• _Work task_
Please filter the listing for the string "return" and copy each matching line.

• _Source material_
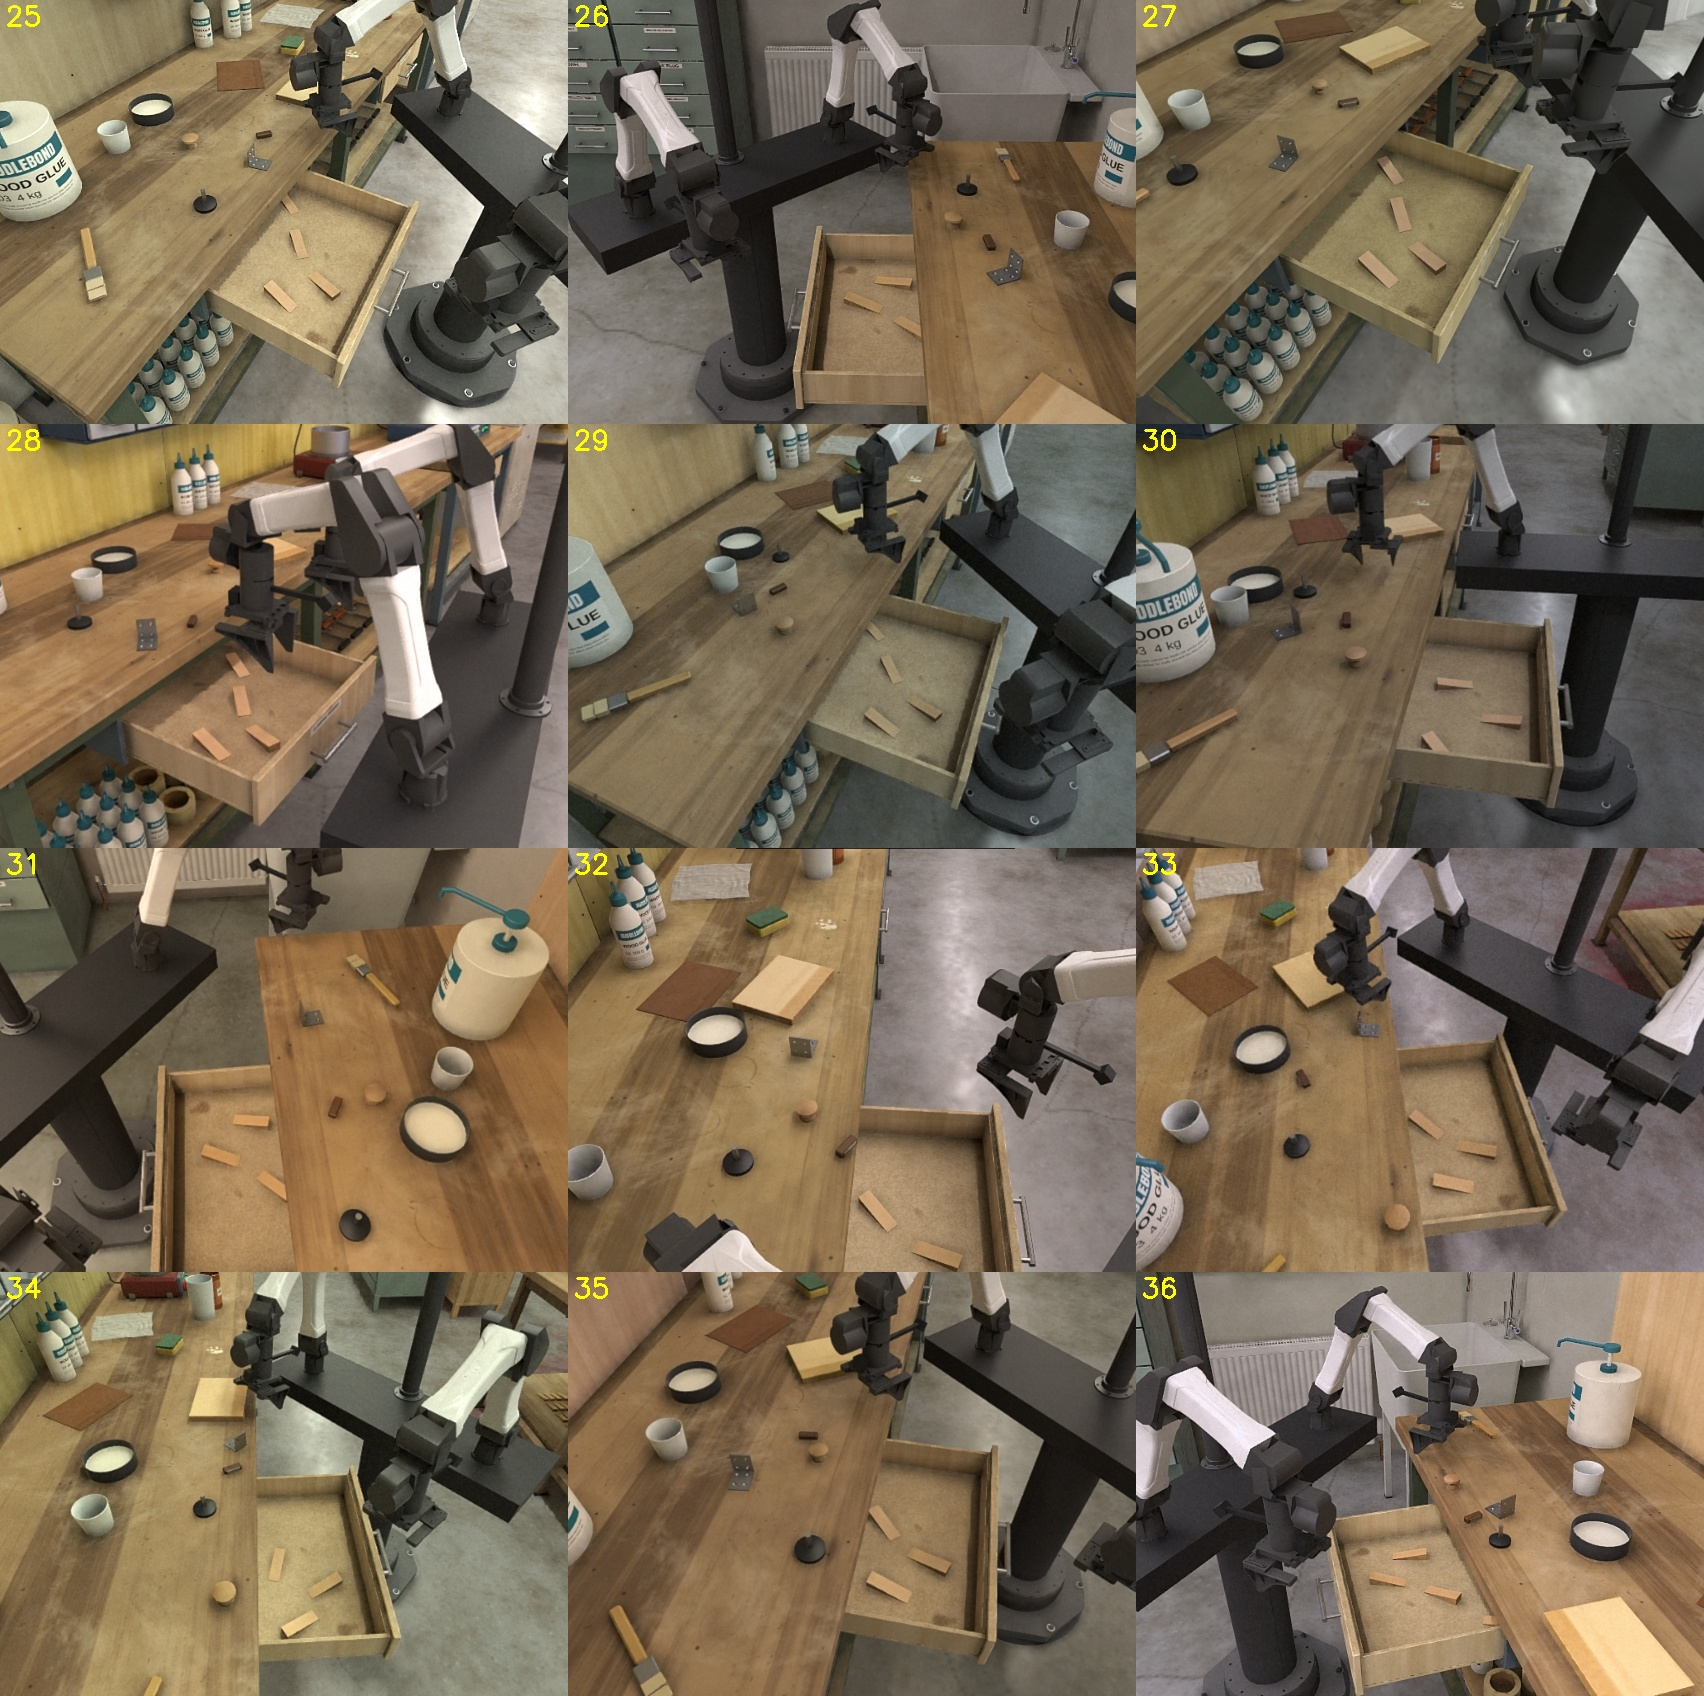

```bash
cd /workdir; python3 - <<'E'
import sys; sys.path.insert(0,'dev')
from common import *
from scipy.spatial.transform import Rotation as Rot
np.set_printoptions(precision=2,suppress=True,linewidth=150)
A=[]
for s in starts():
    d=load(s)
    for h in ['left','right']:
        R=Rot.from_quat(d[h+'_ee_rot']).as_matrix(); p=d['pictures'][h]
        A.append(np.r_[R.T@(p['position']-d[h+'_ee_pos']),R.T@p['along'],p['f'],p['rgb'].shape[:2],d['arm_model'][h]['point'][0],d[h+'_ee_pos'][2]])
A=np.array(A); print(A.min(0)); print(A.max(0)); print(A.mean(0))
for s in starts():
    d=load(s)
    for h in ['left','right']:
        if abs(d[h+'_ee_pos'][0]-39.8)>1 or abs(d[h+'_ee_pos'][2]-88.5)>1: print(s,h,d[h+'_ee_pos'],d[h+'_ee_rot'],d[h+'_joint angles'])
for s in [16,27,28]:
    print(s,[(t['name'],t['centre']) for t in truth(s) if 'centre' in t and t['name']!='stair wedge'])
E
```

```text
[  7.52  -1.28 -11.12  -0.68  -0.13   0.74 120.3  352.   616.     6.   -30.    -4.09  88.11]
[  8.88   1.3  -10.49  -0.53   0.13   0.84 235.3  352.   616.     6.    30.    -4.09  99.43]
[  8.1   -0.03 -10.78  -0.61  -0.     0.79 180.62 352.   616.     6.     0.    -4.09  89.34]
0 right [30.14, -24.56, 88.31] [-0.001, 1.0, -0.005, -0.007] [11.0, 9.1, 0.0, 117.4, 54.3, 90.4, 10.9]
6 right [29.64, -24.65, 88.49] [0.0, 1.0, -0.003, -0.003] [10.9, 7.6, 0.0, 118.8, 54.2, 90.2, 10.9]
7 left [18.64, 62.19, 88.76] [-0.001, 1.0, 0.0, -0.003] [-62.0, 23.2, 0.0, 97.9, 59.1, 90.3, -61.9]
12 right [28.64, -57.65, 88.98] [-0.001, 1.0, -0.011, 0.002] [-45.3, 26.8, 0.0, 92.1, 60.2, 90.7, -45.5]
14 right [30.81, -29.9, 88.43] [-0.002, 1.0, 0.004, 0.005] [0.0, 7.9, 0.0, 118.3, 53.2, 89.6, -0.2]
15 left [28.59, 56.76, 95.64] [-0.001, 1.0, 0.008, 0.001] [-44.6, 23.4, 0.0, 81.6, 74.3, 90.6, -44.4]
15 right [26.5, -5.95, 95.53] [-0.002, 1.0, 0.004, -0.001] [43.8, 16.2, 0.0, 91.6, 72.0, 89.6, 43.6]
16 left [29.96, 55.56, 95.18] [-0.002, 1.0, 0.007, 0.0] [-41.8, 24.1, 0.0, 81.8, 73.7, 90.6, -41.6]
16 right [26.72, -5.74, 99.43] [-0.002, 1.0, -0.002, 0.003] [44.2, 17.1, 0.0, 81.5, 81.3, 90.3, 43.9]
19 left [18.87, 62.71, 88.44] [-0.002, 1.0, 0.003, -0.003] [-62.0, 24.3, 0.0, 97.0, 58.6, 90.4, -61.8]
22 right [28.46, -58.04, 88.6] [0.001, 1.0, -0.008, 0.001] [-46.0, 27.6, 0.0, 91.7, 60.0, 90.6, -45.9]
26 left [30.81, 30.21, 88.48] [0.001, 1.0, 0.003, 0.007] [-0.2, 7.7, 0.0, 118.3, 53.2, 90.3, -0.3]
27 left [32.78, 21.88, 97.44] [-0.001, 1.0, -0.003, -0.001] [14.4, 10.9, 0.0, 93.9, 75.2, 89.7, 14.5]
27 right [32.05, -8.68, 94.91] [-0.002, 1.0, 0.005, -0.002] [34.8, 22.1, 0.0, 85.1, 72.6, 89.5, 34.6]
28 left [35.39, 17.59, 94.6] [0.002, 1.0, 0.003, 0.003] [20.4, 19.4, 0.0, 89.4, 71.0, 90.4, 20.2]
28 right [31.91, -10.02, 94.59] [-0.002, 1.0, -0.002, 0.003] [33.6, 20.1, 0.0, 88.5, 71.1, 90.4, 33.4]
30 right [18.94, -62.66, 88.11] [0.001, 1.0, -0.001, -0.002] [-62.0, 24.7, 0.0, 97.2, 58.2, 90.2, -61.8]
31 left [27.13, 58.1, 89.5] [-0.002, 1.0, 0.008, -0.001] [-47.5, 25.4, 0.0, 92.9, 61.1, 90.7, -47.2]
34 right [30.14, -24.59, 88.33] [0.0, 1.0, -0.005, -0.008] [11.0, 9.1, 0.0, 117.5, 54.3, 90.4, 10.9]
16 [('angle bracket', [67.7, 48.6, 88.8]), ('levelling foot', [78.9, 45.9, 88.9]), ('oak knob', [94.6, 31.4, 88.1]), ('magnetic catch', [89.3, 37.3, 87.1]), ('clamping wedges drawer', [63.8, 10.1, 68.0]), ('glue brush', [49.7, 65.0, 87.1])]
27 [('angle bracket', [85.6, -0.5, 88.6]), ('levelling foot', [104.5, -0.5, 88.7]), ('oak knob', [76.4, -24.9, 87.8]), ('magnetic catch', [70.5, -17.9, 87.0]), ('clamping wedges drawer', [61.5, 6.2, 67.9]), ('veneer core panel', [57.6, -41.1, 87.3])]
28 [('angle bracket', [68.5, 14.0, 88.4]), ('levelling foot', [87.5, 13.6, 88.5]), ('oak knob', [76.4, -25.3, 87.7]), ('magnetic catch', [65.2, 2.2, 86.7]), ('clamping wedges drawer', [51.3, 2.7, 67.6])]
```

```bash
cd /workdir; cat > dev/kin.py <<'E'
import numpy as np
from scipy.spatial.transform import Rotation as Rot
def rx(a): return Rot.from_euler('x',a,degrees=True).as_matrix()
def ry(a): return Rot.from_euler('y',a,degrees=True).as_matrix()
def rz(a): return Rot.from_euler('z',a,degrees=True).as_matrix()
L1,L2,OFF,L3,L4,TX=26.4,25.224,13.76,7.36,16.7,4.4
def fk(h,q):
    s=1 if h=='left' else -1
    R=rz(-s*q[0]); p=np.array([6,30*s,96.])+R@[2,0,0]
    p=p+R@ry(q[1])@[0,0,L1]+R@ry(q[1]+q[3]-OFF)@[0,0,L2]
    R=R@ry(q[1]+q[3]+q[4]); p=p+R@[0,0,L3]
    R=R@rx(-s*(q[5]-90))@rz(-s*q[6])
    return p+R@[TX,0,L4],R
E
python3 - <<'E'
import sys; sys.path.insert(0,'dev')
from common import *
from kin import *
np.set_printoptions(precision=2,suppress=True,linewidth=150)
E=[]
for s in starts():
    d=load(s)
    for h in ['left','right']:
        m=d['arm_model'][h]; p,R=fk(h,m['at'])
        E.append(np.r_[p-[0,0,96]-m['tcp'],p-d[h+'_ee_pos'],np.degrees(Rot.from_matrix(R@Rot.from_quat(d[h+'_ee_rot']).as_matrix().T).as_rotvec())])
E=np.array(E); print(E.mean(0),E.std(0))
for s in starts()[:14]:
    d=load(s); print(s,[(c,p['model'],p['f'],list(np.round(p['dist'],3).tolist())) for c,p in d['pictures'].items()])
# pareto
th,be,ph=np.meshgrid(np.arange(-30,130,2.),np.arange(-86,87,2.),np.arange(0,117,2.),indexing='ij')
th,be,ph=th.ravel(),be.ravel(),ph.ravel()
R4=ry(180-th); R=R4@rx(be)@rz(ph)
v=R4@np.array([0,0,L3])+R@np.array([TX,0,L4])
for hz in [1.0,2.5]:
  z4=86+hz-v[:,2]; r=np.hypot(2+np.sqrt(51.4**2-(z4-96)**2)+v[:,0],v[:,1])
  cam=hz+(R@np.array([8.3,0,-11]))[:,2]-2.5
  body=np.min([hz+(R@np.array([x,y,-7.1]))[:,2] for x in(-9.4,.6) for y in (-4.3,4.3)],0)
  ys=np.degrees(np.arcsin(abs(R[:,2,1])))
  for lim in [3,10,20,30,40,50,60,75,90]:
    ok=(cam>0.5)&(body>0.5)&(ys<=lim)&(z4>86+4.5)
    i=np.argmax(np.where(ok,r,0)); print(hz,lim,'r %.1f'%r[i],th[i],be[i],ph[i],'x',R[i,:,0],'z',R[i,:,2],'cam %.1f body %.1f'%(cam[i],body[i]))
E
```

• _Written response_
def rx(a): return Rot.from_euler('x',a,degrees=True).as_matrix()
def ry(a): return Rot.from_euler('y',a,degrees=True).as_matrix()
def rz(a): return Rot.from_euler('z',a,degrees=True).as_matrix()
    return p+R@[TX,0,L4],R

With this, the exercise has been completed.